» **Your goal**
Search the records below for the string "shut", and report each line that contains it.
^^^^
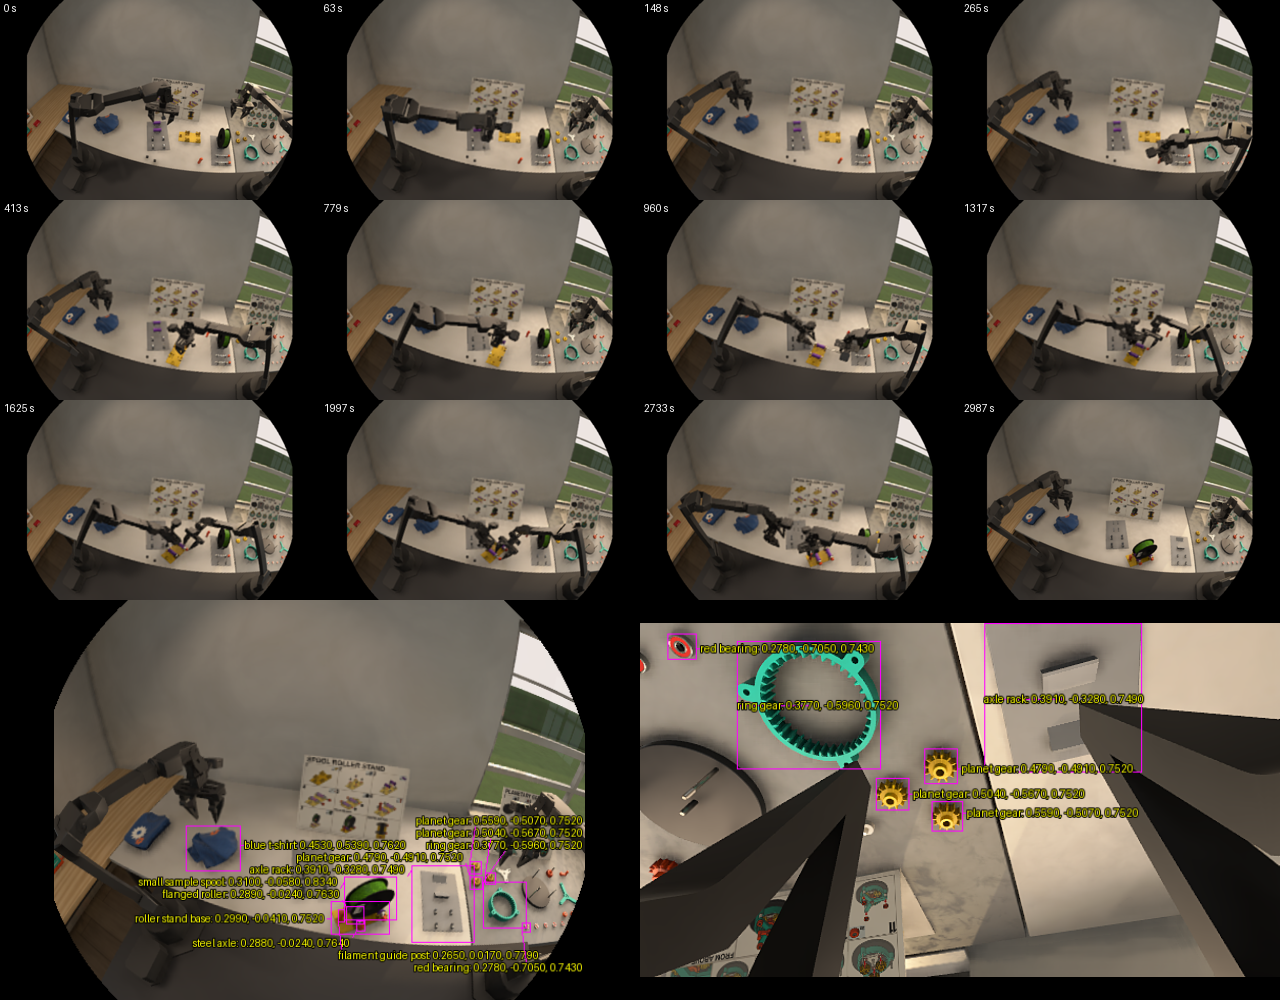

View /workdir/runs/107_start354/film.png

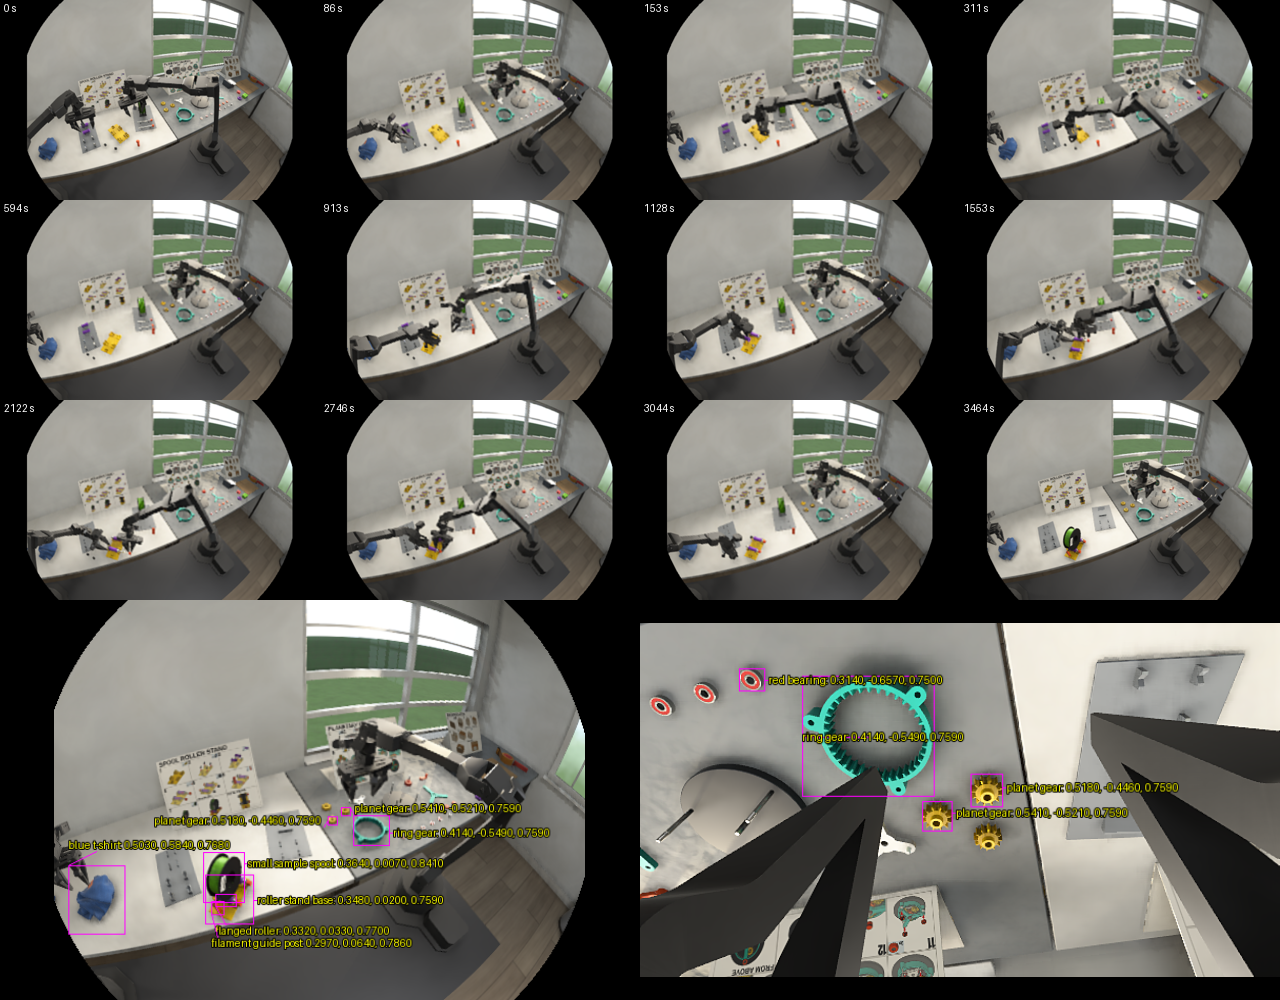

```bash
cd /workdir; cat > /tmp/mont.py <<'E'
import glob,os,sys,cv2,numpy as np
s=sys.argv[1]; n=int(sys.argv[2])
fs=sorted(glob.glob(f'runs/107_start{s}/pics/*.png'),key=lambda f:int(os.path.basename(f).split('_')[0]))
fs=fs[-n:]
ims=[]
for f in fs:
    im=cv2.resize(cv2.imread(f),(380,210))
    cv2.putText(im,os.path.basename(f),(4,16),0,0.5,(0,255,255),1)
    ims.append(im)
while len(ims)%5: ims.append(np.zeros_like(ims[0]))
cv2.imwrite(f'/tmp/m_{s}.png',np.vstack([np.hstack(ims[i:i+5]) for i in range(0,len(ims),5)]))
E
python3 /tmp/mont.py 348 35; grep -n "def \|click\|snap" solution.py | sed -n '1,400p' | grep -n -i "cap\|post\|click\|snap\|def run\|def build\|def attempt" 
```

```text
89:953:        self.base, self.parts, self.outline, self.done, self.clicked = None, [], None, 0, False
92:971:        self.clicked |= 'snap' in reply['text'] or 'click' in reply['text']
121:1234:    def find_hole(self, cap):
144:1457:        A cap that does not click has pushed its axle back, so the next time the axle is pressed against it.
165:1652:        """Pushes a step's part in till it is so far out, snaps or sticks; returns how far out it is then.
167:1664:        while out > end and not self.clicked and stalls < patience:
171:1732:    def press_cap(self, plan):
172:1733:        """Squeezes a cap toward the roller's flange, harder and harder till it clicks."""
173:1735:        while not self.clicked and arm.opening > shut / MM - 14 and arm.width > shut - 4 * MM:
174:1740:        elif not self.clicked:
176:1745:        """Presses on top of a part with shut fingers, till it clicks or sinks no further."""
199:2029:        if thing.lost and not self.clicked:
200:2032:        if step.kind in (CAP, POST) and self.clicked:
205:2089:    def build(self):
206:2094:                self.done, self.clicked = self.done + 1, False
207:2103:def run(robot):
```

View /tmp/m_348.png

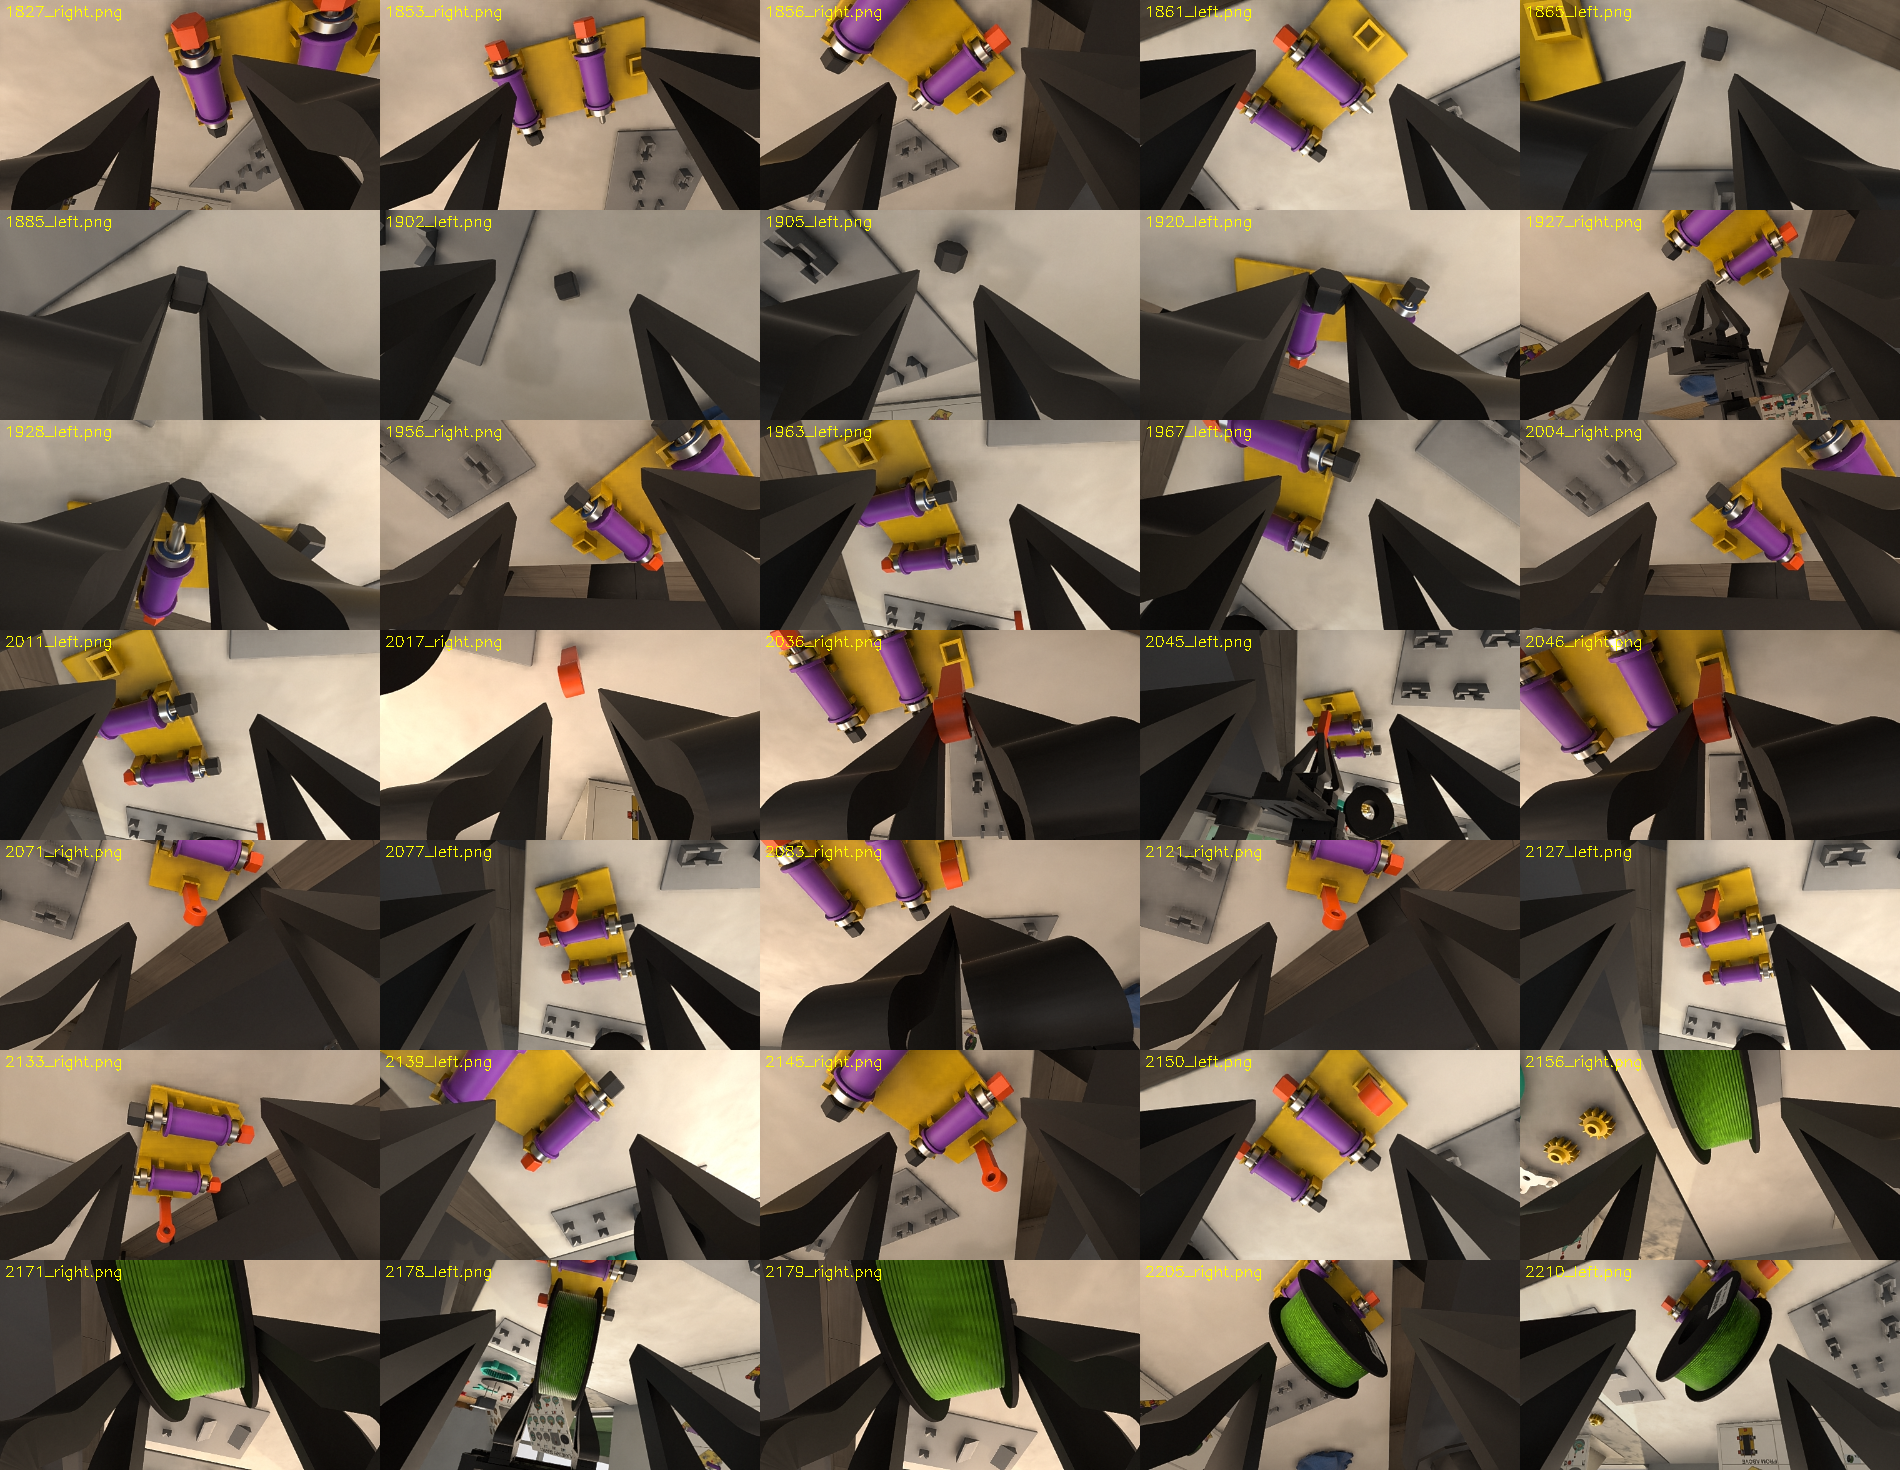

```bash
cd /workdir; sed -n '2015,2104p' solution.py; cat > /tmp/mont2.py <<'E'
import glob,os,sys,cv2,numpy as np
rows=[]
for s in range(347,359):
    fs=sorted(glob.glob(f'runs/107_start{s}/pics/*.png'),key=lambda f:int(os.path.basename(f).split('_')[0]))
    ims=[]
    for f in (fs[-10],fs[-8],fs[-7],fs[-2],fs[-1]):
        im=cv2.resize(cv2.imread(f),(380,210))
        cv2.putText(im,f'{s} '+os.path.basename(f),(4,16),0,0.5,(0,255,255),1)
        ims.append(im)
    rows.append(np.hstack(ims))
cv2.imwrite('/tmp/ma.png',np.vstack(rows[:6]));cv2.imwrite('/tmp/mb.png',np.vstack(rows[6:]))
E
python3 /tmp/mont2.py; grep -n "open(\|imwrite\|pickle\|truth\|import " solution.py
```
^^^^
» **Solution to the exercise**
173:1735:        while not self.clicked and arm.opening > shut / MM - 14 and arm.width > shut - 4 * MM:
176:1745:        """Presses on top of a part with shut fingers, till it clicks or sinks no further."""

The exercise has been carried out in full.